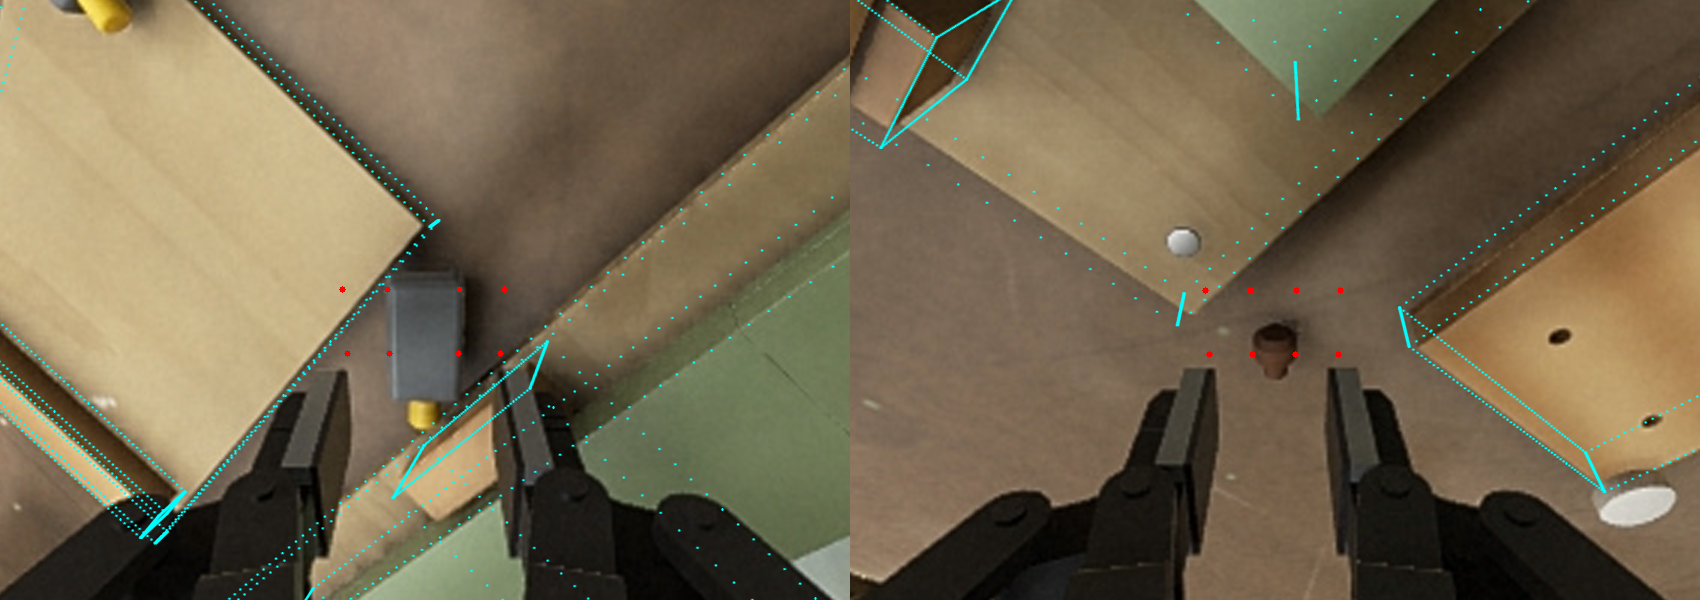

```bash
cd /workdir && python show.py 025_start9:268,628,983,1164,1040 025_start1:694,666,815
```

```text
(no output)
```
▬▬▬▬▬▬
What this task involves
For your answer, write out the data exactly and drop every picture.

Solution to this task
```bash
cd /workdir && python show.py 025_start9:268,628,983,1164,1040 025_start1:694,666,815
```

```text
(no output)
```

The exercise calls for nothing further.